The Warning Letter also stated that the device was misbranded and requested significant changes in the labeling. The Warning Letter stated that the firm should revise the labeling to incorporate important new post-market safety data. The labeling should also be revised to warn the user about the risks of such use and expected outcome in patients with a history of multiple access failures or access infections that are catheter dependent for dialysis access, and are not candidates for permanent access placement.

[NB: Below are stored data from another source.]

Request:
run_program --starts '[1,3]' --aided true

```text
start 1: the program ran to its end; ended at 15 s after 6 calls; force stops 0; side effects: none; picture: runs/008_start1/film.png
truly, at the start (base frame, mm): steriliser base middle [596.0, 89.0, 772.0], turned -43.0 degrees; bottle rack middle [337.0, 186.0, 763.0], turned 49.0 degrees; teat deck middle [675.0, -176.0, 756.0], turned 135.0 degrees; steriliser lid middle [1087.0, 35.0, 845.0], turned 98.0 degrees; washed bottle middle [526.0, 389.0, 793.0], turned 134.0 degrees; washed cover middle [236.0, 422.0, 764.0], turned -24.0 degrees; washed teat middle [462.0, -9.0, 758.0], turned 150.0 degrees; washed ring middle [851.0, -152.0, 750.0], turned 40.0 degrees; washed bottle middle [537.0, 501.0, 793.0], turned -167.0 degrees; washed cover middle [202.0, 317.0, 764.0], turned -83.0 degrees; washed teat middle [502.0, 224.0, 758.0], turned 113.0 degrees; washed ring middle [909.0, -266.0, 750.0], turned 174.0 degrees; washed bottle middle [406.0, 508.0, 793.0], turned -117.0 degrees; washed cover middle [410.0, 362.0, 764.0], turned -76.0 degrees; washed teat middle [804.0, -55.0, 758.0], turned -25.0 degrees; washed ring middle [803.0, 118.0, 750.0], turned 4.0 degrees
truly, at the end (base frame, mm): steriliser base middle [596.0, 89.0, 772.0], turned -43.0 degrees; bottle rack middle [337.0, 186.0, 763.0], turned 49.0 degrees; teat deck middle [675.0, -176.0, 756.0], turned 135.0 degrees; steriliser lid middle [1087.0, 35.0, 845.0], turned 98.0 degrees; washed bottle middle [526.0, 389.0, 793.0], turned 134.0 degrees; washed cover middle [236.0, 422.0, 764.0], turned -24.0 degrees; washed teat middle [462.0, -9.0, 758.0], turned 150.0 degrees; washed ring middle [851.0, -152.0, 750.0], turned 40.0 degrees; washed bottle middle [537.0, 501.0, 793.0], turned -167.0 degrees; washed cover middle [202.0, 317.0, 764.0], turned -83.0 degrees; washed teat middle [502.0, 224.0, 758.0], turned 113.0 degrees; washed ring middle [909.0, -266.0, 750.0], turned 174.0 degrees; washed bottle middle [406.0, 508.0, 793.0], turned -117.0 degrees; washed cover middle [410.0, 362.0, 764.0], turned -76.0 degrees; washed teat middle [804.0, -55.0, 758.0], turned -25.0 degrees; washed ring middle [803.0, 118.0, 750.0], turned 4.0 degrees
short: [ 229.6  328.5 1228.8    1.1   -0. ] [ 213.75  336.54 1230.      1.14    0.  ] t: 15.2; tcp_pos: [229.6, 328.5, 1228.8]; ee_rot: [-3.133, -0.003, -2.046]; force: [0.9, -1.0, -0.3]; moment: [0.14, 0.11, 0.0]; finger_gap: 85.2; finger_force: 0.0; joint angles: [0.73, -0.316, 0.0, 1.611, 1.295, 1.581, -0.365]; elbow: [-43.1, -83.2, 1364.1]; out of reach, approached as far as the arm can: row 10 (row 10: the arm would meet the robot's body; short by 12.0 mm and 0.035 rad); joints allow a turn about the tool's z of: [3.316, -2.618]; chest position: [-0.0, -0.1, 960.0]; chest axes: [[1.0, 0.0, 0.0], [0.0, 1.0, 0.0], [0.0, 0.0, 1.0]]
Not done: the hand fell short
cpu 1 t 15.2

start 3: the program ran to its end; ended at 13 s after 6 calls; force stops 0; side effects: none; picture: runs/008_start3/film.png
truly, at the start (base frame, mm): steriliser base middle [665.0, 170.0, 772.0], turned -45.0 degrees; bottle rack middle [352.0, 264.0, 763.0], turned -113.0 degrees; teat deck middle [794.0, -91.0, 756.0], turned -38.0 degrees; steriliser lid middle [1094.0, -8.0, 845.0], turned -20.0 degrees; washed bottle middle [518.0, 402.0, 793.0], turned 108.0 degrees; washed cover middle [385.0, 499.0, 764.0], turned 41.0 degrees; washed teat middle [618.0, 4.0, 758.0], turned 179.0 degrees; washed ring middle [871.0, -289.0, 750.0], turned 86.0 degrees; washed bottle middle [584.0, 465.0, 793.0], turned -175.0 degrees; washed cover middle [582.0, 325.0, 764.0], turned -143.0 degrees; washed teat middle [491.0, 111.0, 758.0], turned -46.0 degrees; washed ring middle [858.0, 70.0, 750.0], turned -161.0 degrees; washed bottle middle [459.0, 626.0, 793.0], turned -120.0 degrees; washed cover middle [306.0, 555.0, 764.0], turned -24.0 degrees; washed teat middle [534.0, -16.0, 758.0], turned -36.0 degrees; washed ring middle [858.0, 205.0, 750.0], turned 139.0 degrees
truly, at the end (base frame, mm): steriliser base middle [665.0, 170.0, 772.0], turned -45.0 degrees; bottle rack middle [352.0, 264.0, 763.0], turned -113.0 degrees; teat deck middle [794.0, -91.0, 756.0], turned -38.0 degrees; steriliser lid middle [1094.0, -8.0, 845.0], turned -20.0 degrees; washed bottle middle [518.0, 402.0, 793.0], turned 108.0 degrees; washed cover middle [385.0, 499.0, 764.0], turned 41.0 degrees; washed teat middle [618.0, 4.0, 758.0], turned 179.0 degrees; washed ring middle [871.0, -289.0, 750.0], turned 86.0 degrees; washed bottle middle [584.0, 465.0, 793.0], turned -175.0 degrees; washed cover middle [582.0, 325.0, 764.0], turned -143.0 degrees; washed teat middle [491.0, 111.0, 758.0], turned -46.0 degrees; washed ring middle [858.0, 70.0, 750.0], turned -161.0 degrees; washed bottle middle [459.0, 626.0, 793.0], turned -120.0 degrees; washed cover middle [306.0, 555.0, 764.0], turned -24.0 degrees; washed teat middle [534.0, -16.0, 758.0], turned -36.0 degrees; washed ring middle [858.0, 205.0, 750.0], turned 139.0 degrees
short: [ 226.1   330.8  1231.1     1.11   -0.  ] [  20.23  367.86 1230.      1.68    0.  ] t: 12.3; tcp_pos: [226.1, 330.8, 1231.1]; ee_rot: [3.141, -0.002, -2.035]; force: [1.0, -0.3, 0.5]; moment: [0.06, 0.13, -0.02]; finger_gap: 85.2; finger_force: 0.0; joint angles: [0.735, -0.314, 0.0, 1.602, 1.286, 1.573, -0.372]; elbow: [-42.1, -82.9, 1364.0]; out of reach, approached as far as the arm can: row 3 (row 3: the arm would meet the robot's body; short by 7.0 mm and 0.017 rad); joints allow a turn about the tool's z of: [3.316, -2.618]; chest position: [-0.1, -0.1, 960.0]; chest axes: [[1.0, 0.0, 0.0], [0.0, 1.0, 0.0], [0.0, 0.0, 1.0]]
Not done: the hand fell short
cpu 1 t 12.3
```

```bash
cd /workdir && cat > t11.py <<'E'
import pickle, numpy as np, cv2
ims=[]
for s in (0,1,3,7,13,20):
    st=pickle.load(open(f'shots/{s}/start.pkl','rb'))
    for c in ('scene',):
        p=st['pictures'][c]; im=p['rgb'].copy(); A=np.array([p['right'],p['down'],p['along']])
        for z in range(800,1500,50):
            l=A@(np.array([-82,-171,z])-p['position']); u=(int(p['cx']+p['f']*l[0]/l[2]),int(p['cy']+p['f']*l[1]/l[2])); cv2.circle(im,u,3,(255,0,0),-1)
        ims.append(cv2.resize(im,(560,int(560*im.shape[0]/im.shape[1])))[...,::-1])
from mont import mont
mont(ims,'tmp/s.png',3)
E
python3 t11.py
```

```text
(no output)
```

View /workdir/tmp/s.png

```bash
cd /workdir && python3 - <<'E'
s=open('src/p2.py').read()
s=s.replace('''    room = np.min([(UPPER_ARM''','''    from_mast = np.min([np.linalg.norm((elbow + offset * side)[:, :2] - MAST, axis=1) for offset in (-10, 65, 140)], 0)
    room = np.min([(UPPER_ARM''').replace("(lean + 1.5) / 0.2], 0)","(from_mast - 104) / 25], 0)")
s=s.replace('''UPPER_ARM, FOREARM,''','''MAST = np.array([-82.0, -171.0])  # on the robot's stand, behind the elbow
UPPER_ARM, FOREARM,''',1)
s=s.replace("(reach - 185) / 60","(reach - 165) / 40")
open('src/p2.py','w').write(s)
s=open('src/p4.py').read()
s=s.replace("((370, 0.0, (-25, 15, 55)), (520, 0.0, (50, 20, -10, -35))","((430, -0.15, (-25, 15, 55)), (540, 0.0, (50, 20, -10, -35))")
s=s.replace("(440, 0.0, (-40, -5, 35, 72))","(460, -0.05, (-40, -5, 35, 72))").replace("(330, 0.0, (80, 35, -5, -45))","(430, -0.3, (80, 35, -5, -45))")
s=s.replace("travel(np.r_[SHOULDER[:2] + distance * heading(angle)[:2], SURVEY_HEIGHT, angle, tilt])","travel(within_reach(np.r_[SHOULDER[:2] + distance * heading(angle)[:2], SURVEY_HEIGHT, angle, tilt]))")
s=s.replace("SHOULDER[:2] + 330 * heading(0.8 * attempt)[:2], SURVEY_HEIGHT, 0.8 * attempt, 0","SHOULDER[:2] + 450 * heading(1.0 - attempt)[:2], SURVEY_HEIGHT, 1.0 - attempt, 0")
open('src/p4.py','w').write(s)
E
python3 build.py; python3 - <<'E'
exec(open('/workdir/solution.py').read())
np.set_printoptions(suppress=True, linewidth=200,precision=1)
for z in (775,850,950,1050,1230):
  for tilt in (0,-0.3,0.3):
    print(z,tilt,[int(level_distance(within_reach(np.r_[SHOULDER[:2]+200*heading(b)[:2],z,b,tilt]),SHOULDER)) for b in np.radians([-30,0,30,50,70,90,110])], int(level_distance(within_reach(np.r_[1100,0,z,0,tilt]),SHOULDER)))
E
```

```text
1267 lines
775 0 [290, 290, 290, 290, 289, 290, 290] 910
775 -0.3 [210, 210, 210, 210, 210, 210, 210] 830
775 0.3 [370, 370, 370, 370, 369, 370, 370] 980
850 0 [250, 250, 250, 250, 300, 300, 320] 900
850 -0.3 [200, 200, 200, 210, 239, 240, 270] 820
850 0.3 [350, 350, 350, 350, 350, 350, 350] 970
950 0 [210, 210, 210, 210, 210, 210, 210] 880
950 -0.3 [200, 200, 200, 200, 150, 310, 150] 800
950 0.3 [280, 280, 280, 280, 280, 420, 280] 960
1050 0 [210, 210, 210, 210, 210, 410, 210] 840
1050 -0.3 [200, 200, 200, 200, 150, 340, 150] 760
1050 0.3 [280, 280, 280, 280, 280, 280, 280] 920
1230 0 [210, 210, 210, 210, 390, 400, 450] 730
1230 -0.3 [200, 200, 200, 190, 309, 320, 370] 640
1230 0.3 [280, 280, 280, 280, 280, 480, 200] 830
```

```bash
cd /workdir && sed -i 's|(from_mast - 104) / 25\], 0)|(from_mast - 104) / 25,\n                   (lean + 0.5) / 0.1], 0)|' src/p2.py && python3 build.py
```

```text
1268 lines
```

The Warning Letter stated, “With regard to this charge [misbranding] it is noted that your access device is currently intended for use in hemodialysis patients that are awaiting creation and/or maturation of a permanent access. Review of post-market adverse event data, however, indicated that the majority of reported deaths and many reported injuries occurred in patients that were not candidates for permanent access placement. Information provided on adverse events indicated that many affected patients had a history of multiple access failures and access infections and would not be candidates for further permanent access placement.”
“Moreover, several centers reported patient deaths for individuals that had been considered ‘last resort’ patients by their healthcare providers, in that they were not candidates for permanent access, were very ill, and had limited options for dialysis access.
Several reported deaths and many reported injuries occurred in patients that underwent access placement procedures (femoral or direct thoracotomy implantation) for which the device is not currently labeled.”